The Davella complaint alleges that Becker substantially participated in the sales transactions by performing the duties of the lead underwriter and by aiding and participating in the preparation of the false prospectus. This complaint, too, fails to adequately state a section 12(2) claim against Becker.
In the Davella complaint, the plaintiff alleges that
Defendant Becker played an active and substantial role in promoting the sale of Computer Devices common stock issued on the public offering to plaintiff and other members of the Class by: (i) acting as lead underwriter and as representative of the other underwriters in connection with the public offering; (ii) aiding and participating in the preparation of the Prospectus; (iii) negotiating underwriting agreements on behalf of the other underwriters; (iv) placing advertisements promoting the public offering; and (v) endorsing the public offering expressly and impliedly by permitting its name to be used in connection with the public offering.
Defendant Becker by its actions provided substantial assistance to the underwriting group in the sales of shares of Computer Devices common stock issued on the public offering to plaintiff and other members of the Class.Davella Complaint ¶¶ 54, 55.
This complaint merges the substantial participation exception and the aiding and abetting exception. While it is true that an aider and abettor is a participator in the transaction, such a theory is inadequate here because of the failure to allege scienter on the part of Becker. Therefore, the section 12(2) claim in the Davella complaint must also be dismissed.
In conclusion, Becker's motion for reargument is granted. Upon reargument, the Court dismisses the section 12(2) claims in both complaints for the reasons stated above. The section 12(2) claim in the Klein complaint is dismissed with prejudice. The Klein plaintiffs had stipulated that the second amended complaint would be their final complaint. Moreover, the section 10(b) claim therein is substantially similar to their section 12(2) claim. The dismissal of the section 12(2) claim in the Davella complaint is with leave to replead. (There is no section 10(b) claim in this complaint.) The Davella plaintiff has twenty (20) days from the date of this decision to amend the complaint. Becker's motion for certification is denied.
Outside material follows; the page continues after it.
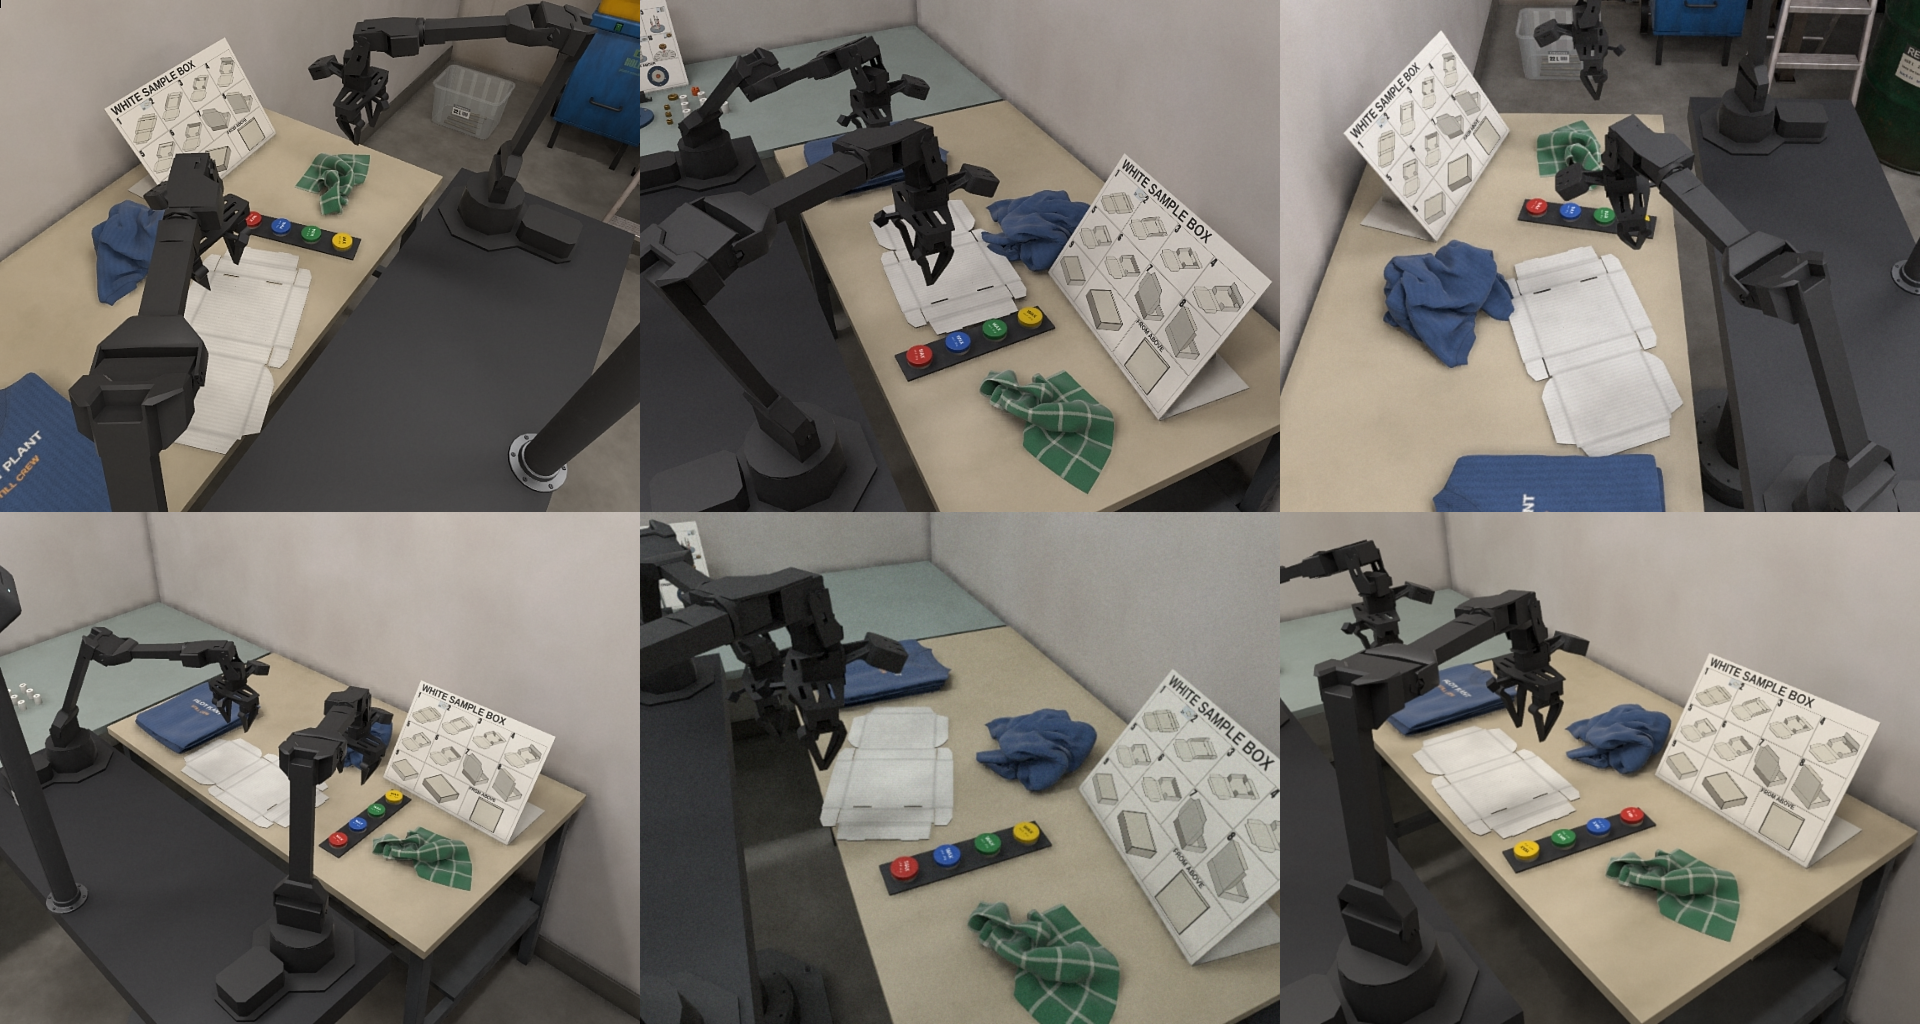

The Court notes that the section 11 claims of the plaintiffs still remain and that ultimately the plaintiffs would have had to make a choice between their section 11 and section 12 claims. See In re Itel Securities Litigation, 89 F.R.D. 104, 115 (N.D.Cal. 1981); In re the Gap Stores Securities Litigation, 79 F.R.D. 283, 307 (N.D.Cal. 1978); III L. Loss, Securities Regulation 1700 n. 46 (2d ed. 1960).
As is usually done by a purchaser of securities allegedly defrauded by the selling prospectus, the plaintiffs alleged both section 11 and section 12(2) claims. Ultimately, however, a choice between the two must be made because the remedies of section 11 and section 12 are not cumulative. Id. "The purchaser of a registered security, whether from the issuer directly or from an underwriter or dealer, presumably cannot rescind the transaction under § 12(2) and at the same time retain his status as a security holder in order to sue for damages under § 11." III L. Loss, supra, at 1700 n. 46.